5 Benefits of an API-driven Approach in Microservices Architecture

A highway interchange from overhead

Amir Moradabadi
Amir Moradabadi

October 31, 2023

Microservices architecture is a common approach to building complex software applications, wherein the full system is broken down into a set of small, independent, and loosely coupled services that work together like a team in order to deliver business value. Each service focuses on performing a specific business task, and communicates with other services through lightweight APIs or messaging systems.

Building scalable and reliable systems with a microservices architecture is a smart approach, but it’s not without challenges. One challenge is managing the large number of APIs that accumulate as the system grows. Each service exposes its own API, which often needs to be consumed by other services. This might lead to a number of problems, including duplication of code, inconsistencies between schemas, poor API documentation, and other miscommunications.

As a way to mitigate these effects is by taking an API-driven approach and using automation tools.

What Is an API-driven Approach?

The API-driven strategy emphasizes the use of APIs as the primary channel of communication between microservices by thinking, defining, and standardizing the API definition first. In this approach, the whole system could be designed without thinking about the implementation, simply by adding an abstract layer. Automation tools help reduce the potential for user error to enter such a critical and complex layer.

Benefits of an API-driven Approach

The API-driven approach offers many benefits, which create a more reliable system,and a more predictable development experience.

1. Reduces Duplication

Each API needs to be consumed by other services. Using automation tools and generated code reduces the duplication, and makes sure that every service that is consuming the API is using exactly the same implementation, HTTP library, and error handlings as others. By taking this approach, not only is the API implementation standardized, it also ensures that the client usages are the same. You decide on a library that works best for your design and use it across the entire system.

2. Simplifies Validation

Large organizations often institute strict naming conventions and rules for their services. Taking this approach makes validation easier within pipelines. You can read more about API naming convention from Google.

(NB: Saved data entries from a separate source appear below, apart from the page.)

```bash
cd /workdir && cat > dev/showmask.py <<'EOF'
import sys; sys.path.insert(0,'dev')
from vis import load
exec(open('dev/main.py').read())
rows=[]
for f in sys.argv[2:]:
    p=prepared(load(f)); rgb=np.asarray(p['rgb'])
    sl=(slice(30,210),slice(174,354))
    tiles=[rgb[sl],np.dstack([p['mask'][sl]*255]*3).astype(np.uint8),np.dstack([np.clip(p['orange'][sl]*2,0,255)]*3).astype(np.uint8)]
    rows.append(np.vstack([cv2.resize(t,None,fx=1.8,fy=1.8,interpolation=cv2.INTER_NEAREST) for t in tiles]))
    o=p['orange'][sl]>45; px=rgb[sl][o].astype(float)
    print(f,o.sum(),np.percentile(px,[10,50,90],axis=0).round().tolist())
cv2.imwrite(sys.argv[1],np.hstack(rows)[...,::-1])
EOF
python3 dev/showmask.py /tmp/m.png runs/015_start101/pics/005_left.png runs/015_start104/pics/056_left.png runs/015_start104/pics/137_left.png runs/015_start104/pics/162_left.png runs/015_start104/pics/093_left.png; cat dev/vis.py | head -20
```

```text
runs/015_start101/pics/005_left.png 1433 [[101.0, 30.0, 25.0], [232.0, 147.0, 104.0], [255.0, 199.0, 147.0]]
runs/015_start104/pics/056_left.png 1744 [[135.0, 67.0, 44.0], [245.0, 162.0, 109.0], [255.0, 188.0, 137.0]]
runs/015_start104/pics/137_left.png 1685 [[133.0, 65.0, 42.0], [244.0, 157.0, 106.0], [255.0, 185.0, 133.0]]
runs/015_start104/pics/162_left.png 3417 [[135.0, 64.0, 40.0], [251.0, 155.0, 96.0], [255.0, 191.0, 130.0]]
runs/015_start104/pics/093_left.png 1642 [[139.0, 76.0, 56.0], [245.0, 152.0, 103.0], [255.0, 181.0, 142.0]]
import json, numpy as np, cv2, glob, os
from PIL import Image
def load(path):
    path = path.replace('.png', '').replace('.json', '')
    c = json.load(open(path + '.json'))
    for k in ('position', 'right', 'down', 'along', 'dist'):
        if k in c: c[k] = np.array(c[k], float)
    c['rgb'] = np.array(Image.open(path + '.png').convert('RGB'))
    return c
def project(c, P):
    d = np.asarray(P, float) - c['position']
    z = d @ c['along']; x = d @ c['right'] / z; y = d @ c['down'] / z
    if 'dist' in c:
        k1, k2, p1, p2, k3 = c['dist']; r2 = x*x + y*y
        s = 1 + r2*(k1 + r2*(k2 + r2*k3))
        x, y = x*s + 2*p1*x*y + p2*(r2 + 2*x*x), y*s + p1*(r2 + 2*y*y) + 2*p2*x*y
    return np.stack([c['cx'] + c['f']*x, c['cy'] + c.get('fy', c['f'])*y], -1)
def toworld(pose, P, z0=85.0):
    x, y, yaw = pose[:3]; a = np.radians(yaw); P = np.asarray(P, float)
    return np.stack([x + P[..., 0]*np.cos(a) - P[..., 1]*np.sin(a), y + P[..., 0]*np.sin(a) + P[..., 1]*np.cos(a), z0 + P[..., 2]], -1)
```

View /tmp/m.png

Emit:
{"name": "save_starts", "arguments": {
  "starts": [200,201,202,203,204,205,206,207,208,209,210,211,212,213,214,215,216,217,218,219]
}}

Also, you can enjoy some basic validation for the user inputs for free. For example, in your specification, you define a parameter as required and the user is forced to provide a value.

3. Creates Built-in Documentation

Consuming an API requires some amount of knowledge about the API’s path, parameters, request body and response, authentication, and more. This information is traditionally stored in API documentation, but keeping documentation updated over a long time poses a challenge, and might be forgotten during the development process.

With an API-driven approach, teams are forced to think and design the API's information before implementing it. Whenever you update something in the specification, the changes are automatically applied to your documentation, meaning you can’t miss a newly added parameter or a change in the status codes.

4. Avoids Inconsistency

In most cases, models are used when implementing the API request or response body. When consuming APIs, each service creates its own version of the API models, which might result in inconsistencies between server output and the client version.

Imagine that, when services get updated, they introduce or update new fields. All services need to update their own models to use the updated version. This process is complicated.

Using an API-driven approach, clients of your API don’t need to create their own version of models. They simply use the generated version, which mirrors the server’s version. If an API changes or updates to a new version, you simply need to update the library that exposes the new API and use the new method generated for you with the latest model.

5. Implements Automated Tests

Automatically generating tests from specification comes with several benefits that enhances efficiency, accuracy, and maintainability of the API development process. It saves time, makes sure that the contract specified in the design is tested accurately, and improves test coverage. Automated testing tools provide confidence that APIs and models are working as expected.

Conclusion

In conclusion, API-driven development is essential in microservices architecture, especially for efficiency and consistency. It simplifies the complexities of service integrations and reduces code redundancy. Through automated testing and built-in documentation, it ensures that each microservice is reliable and well-documented, promoting a strong and flexible micro-services system. In another article, I explained how to follow the API-Driven approach.